Relation between Riccati Algebraic Equation and optimization problem Reading this page: http://www.mathworks.com/help/robust/ug/minimizing-linear-objectives-under-lmi-constraints.html I got stuck in the result that says it can be show that minimizing Trace of X (a matrix variable) over the constraint A'X + XA + XBB'X + Q < 0 is equivalent to solve the algebraic Ricatti equation A'X + XA + XBB'X + Q = 0
How can I approach the argument to prove this?
 A: Suppose that $(A,B)$ is stabilizable and $Q$ is Hermitian. Define the operator $\mathcal{R}(X)$ as 
$$ \mathcal{R}(X) = A^TX + XA - XBB^TX+ Q. $$
If there exists a Hermitian solution $X$ of the inequality $\mathcal{R}(X) \ge 0$, then there exists a Hermitian solution $X_+$ of the continuous-time algebraic Riccati equation $\mathcal{R}(X) = 0$, such that $X_+ \ge X$ for all $X$ such that $\mathcal{R}(X) \ge 0$.
Furthermore, $X_+$ is the stabilizing solution of algebraic Riccati equation. Thus, one can retrieve this solution by optimizing the trace functional on the set $\mathcal{R}(X) \ge 0$.

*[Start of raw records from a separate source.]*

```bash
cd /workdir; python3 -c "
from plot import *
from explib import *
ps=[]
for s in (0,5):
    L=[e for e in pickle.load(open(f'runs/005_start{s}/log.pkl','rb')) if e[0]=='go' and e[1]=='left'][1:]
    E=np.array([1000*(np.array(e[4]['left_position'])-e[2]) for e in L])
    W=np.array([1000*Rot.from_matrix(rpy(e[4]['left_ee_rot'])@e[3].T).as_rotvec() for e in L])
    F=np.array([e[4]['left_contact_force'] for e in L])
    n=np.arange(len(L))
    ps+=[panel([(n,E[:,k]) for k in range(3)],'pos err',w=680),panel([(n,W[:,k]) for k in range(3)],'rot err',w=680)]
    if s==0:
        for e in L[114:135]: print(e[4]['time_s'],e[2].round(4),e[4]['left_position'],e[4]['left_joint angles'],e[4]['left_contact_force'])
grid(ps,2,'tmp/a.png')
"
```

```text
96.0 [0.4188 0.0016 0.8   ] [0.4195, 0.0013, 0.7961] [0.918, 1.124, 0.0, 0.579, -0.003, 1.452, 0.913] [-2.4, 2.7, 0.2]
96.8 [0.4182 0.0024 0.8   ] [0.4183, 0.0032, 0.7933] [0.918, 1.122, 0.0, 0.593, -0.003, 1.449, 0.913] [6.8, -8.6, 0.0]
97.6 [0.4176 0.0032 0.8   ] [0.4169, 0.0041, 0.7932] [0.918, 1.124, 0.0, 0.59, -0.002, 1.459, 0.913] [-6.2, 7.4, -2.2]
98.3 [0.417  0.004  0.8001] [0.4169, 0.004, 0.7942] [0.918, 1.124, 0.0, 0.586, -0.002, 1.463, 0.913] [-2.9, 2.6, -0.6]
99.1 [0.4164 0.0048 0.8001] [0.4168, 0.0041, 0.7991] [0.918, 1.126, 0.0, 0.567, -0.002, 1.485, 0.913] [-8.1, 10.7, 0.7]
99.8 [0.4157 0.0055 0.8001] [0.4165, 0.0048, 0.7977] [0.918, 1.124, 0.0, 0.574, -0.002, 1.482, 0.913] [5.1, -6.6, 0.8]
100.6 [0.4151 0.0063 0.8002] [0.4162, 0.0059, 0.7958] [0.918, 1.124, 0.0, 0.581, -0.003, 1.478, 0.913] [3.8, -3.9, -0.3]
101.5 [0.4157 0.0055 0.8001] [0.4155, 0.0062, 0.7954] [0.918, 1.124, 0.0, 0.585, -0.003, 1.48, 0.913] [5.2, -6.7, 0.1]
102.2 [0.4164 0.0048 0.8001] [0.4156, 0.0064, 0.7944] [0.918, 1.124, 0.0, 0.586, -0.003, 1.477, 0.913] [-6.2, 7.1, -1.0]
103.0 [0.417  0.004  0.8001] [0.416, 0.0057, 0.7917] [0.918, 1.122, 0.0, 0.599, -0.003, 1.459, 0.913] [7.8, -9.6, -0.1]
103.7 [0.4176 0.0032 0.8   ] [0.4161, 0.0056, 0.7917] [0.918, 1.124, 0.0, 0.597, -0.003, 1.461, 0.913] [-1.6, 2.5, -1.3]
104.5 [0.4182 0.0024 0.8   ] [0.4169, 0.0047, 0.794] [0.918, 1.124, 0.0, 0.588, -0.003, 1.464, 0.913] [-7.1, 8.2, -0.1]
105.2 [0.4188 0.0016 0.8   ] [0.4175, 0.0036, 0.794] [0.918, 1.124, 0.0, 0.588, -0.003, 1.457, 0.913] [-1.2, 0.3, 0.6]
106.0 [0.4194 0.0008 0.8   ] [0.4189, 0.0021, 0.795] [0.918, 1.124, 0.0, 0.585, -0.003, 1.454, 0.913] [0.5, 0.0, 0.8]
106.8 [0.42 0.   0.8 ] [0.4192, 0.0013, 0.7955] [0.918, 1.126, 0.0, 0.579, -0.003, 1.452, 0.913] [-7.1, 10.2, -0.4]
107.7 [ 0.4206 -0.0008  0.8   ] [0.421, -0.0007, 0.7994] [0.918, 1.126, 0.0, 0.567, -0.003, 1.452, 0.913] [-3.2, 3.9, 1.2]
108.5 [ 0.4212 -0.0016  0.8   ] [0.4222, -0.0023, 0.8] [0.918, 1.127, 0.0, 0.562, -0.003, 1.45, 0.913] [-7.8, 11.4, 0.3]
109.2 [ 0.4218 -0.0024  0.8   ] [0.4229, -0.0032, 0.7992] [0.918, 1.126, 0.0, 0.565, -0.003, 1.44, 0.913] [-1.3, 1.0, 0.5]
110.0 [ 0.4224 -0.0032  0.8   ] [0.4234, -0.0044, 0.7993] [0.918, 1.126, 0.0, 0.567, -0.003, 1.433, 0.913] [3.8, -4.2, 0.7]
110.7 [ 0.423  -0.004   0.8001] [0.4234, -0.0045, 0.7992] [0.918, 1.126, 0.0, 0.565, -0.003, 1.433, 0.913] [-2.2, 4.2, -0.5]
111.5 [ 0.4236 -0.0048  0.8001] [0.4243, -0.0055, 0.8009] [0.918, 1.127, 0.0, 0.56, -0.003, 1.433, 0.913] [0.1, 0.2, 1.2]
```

For a proof, see Theorem 2.1 of the paper Existence and comparison theorems for algebraic Riccati equations for continuous- and discrete-time systems or Theorem 9.1.1 of the book Algebraic Riccati Equations by Peter Lancaster and Leiba Rodman, which preview is available in google books.
In the case where 
$$ \mathcal{R}(X) = A^TX + XA + XBB^TX+ Q, $$
which is the one in the MATLAB documentation link, change $A$ to $-A$, $Q$ to $-Q$ and adapt the argument mutatis mutandis.